O romance foi lançado em 1949 e interpretado,
geralmente, como uma leitura de tendências assustadoras
que se revelavam na sociedade da época e que podiam,
ou não, concretizar-se daquela forma num futuro próximo.
Foi também encarado por alguns críticos como
uma sátira, ao jeito feroz do também britânico
Jonathan Swift (de "As Viagens de Gulliver", entre
outras obras), sobre a corrupção do poder.
Mas houve quem visse em "1984" um
insulto contra a União Soviética e contra isso
se levantou. Outros encararam a obra como uma denúncia,
uma profecia de um homem de esquerda inglês que tinha
revisto as suas convicções. Era isso que diziam,
na altura do lançamento do livro, a revista "The
Economist" (britânica) ou as norte-americanas "Time"

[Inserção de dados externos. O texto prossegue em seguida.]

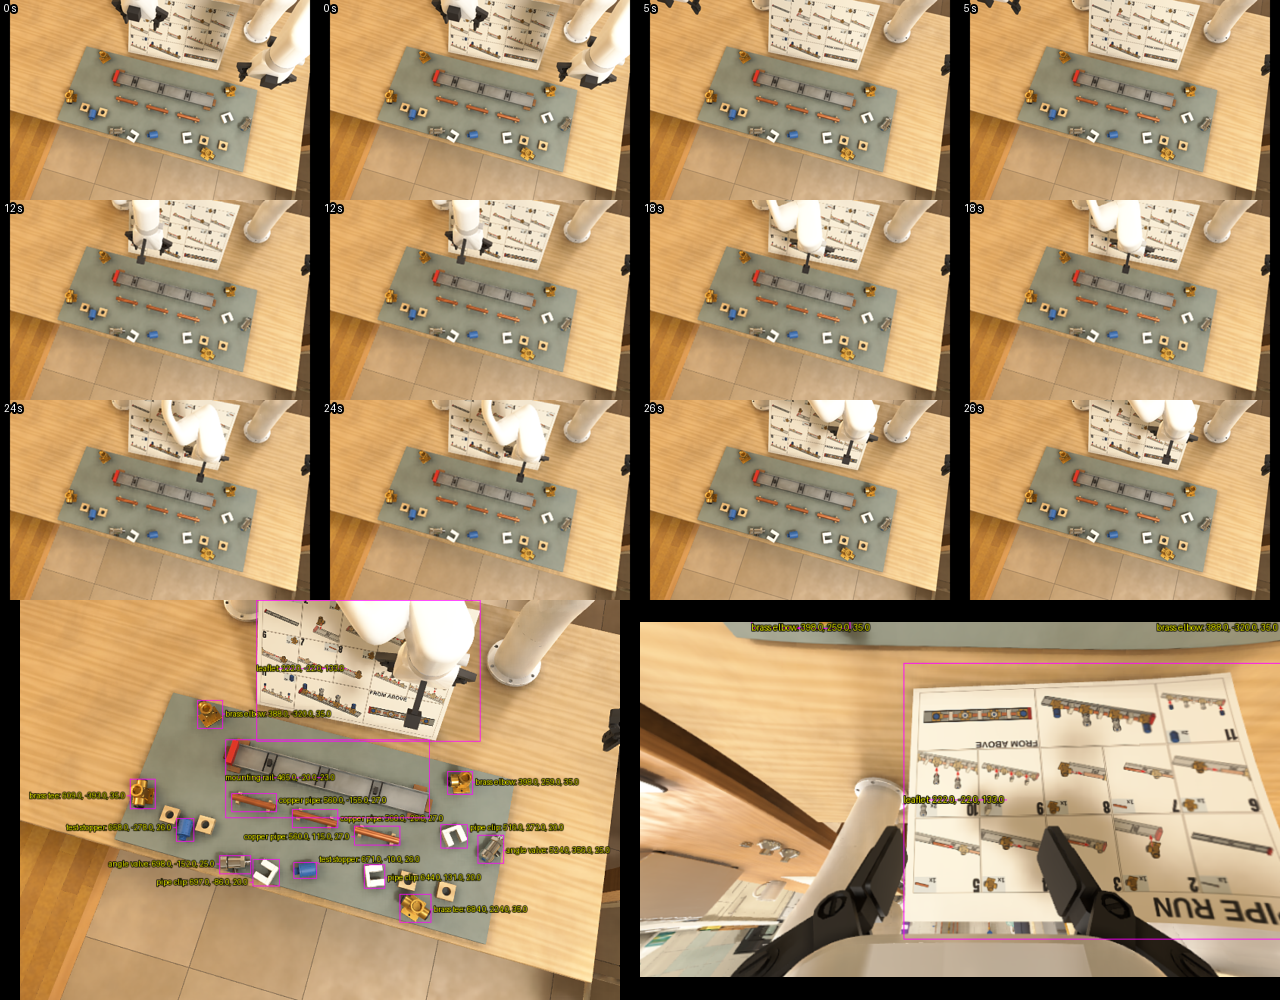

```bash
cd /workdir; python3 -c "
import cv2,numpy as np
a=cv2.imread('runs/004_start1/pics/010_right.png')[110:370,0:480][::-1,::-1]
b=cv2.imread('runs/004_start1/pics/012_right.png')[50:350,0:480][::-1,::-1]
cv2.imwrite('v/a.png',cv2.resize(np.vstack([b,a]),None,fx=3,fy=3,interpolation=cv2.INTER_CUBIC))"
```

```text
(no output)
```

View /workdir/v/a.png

e "Life", bem como o "The Wall Street Journal",
de Nova Iorque.
George Orwell acabou por se agastar com estas
interpretações e teve que vir a público
explicar que "1984" era uma sátira, e não
uma profecia. O seu objectivo era falar sobre a lógica
de preparação de um confronto entre a Rússia
e o Ocidente, que estava a tornar as sociedades totalitárias
e autistas uma em relação à outra.
O escritor, no entanto, não teve assim
tanto tempo para discutir a sua obra: morreu em 1950, um ano
após a publicação de "1984".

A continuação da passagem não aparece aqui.